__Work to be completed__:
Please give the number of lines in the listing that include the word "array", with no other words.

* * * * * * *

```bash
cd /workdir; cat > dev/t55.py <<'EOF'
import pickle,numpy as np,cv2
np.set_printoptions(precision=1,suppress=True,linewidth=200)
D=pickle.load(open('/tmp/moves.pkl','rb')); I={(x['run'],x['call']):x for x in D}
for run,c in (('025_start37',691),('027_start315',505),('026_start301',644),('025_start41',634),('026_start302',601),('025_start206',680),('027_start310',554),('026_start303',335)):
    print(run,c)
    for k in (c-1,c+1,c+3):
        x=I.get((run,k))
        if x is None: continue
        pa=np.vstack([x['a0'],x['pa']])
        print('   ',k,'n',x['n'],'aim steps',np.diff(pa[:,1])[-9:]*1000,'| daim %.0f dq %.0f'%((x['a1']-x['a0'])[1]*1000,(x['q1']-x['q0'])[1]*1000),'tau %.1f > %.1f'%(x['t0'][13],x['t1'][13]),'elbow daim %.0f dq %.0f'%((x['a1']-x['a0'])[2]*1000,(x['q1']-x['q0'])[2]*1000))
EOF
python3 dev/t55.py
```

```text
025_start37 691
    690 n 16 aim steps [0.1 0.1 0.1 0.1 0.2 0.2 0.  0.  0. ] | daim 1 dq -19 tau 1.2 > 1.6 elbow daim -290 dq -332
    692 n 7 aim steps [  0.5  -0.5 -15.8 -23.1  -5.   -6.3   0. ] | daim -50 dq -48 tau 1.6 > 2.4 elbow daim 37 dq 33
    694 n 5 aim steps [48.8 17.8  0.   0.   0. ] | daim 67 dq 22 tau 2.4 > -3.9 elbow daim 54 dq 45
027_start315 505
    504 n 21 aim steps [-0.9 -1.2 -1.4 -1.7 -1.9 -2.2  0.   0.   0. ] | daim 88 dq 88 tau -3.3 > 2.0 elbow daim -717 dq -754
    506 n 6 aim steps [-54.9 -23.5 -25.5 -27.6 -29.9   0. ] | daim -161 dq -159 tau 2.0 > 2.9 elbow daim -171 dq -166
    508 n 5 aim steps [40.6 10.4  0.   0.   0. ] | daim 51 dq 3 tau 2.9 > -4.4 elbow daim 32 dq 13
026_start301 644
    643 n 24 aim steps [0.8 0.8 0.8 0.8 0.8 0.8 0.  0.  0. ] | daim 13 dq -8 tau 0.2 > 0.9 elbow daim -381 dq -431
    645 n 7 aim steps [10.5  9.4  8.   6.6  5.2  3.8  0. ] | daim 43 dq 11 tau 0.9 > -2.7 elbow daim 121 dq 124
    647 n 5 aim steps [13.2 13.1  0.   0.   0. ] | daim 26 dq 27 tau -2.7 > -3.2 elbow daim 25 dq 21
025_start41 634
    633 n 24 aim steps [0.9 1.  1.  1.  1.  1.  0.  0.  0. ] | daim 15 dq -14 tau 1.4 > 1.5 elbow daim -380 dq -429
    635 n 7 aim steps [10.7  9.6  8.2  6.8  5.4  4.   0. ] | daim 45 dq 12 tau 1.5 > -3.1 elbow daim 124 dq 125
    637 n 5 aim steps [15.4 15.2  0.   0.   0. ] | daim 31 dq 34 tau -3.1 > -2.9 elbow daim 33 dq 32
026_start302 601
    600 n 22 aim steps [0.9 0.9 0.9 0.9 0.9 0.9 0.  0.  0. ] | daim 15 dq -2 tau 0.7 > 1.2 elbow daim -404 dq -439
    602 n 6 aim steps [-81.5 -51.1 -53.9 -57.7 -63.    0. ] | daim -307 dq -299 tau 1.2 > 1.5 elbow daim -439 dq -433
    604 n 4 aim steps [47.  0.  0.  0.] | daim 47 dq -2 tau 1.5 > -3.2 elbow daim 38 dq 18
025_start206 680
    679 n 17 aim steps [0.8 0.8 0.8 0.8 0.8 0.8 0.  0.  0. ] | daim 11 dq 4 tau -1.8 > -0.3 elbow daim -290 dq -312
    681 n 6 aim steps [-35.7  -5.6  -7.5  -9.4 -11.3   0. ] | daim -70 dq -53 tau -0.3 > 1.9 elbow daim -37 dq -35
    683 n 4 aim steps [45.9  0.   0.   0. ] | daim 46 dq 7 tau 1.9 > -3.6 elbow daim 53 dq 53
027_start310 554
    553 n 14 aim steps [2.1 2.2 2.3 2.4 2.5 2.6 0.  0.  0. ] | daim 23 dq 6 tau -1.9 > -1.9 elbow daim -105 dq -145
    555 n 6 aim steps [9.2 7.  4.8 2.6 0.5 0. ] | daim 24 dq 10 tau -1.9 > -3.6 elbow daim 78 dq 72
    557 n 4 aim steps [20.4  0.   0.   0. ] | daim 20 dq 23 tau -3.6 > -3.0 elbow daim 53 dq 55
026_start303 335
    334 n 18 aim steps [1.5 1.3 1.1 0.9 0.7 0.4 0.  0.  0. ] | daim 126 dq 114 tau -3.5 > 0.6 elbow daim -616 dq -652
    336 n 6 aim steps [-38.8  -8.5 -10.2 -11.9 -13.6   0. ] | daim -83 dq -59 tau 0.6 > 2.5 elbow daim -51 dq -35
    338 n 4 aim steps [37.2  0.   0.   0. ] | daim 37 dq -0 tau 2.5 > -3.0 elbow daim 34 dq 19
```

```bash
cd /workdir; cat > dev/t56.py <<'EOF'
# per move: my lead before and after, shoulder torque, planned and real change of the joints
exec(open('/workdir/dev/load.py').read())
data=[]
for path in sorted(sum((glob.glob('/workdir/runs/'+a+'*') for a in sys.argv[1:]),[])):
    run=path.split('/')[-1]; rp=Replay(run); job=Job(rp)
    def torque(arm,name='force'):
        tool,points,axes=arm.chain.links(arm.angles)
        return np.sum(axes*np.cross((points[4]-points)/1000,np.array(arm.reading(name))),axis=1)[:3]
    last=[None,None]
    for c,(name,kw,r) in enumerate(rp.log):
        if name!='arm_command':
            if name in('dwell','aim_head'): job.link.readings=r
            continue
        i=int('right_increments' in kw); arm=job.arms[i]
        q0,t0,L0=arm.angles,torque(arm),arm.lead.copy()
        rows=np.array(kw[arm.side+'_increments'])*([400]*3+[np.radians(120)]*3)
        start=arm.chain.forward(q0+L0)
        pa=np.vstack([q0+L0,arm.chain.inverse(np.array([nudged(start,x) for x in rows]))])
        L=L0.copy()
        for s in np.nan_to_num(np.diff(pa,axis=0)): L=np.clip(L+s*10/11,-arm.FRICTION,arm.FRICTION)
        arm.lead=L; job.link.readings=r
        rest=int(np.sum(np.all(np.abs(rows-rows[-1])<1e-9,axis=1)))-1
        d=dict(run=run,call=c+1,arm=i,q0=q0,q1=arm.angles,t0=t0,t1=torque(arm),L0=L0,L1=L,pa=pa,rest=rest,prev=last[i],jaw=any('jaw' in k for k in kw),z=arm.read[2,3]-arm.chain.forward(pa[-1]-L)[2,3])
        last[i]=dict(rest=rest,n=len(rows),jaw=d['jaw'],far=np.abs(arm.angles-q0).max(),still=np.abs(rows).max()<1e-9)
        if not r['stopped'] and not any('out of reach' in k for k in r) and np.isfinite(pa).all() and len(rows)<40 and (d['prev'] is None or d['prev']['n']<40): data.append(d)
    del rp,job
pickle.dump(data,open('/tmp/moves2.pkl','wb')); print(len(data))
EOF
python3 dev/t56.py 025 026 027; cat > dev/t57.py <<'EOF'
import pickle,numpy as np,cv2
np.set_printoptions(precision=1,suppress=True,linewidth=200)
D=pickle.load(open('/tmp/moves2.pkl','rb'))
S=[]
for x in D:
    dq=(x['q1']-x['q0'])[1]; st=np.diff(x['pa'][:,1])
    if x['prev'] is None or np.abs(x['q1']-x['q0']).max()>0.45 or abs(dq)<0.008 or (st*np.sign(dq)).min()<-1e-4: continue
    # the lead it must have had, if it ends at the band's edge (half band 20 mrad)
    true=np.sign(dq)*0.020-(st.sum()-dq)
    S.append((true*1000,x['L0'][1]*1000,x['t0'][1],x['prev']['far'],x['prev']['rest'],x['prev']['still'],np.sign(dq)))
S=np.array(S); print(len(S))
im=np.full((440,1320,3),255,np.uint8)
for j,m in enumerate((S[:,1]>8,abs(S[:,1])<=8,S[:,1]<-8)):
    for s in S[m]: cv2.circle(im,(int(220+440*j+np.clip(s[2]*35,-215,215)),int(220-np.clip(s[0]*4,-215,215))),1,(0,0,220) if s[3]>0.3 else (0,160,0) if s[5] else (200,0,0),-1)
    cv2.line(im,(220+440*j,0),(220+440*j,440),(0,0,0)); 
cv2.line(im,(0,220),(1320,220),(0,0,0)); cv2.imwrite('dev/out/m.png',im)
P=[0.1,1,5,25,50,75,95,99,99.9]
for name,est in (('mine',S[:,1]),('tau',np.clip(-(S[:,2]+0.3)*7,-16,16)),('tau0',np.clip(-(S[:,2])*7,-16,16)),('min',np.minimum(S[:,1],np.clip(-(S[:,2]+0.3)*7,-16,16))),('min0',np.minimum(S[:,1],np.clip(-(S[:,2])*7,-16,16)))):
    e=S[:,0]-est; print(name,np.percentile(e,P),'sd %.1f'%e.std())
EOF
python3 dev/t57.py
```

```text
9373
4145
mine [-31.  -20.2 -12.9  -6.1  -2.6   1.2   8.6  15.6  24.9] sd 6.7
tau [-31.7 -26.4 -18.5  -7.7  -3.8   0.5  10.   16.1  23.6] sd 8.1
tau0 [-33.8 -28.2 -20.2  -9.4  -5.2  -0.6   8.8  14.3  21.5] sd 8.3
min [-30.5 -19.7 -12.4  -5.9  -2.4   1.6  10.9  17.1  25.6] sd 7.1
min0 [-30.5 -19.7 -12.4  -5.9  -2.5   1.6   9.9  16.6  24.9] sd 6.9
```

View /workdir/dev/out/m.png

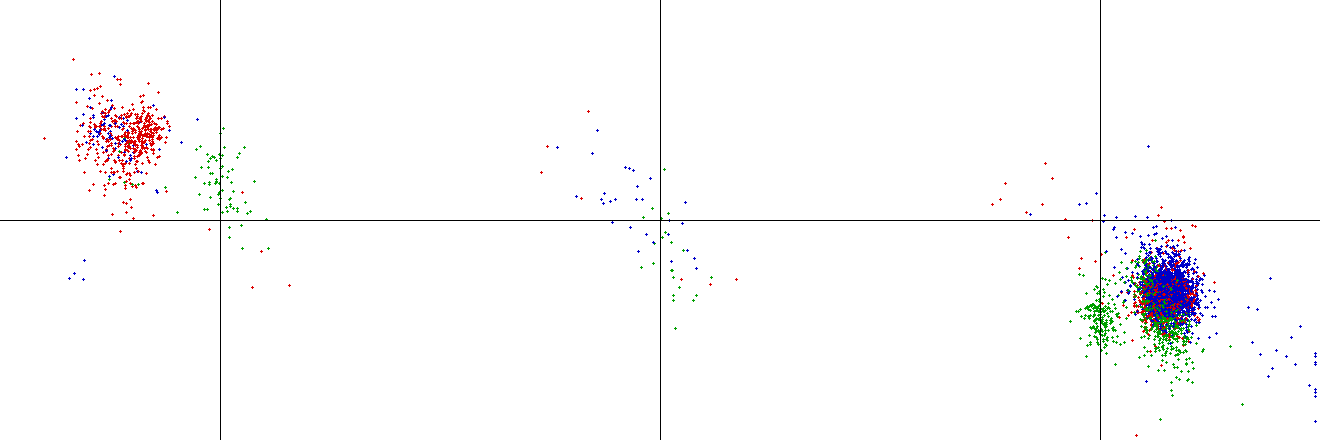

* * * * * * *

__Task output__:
4